Ghanaian AIDS advocate cycles the globe to raise awareness and leadership on HIV
10 August 2011
AIDS advocate Shisu Alhaji Yakubu of Ghana has biked 238 000 kilometres to raise awareness about HIV. After travelling to New York to participate in the UN General Assembly High Level Meeting on AIDS that took place from 8-10 June, Mr Yakubu says he will now embark on a bike ride from Vienna to Washington, DC to attend the next International AIDS Conference to be held in the United States in 2012.
Mr Yakubu attended the UN High Level Meeting specifically to meet UNAIDS Executive Director Michel Sidibé. “I came here all the way from Africa to say thank you,” he explained. In addition to meeting Mr Sidibé, he cycled to New York City to demand world leaders participating in the High Level Meeting to join forces with the voices calling for a stronger AIDS response.
“‘In unity lies strength,’ so the old adage goes,” said Mr Yakubu. “I would therefore earnestly appeal to our leaders and people living in West Africa to unite against the stigma attached to the disease,” he said.

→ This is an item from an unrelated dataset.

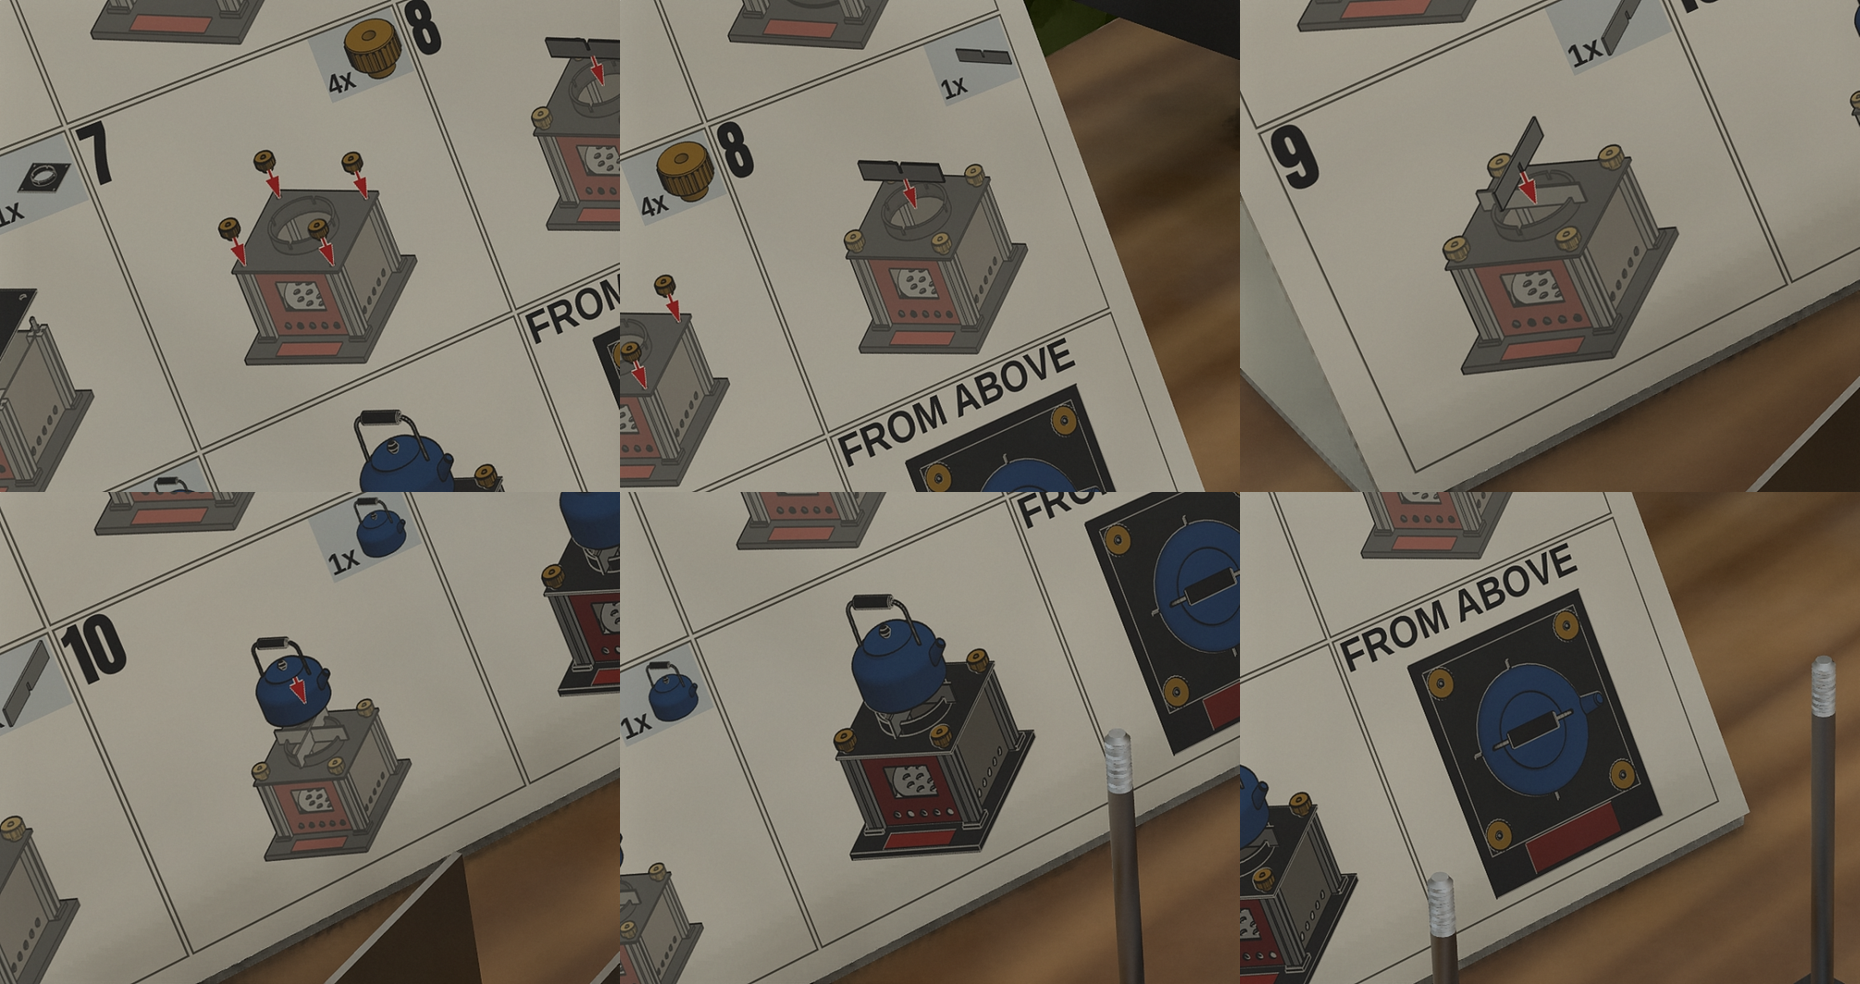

In unity lies strength. I would therefore earnestly appeal to our leaders and people living in West Africa to unite against the stigma attached to the disease
Shisu Alhaji Yakubu, Ghanaian AIDS advocate
Mr Yakubu developed an interest for voluntary work when he was still in school, after having seen the difficulties faced by children orphaned by AIDS. When Planned Parenthood Association of Ghana selected him to represent his region of Brong-Ahafo in mid-western Ghana at the First National Youth Conference in Akropong, Mr Yakubu decided to harness his "voluntary spirit" in this direction.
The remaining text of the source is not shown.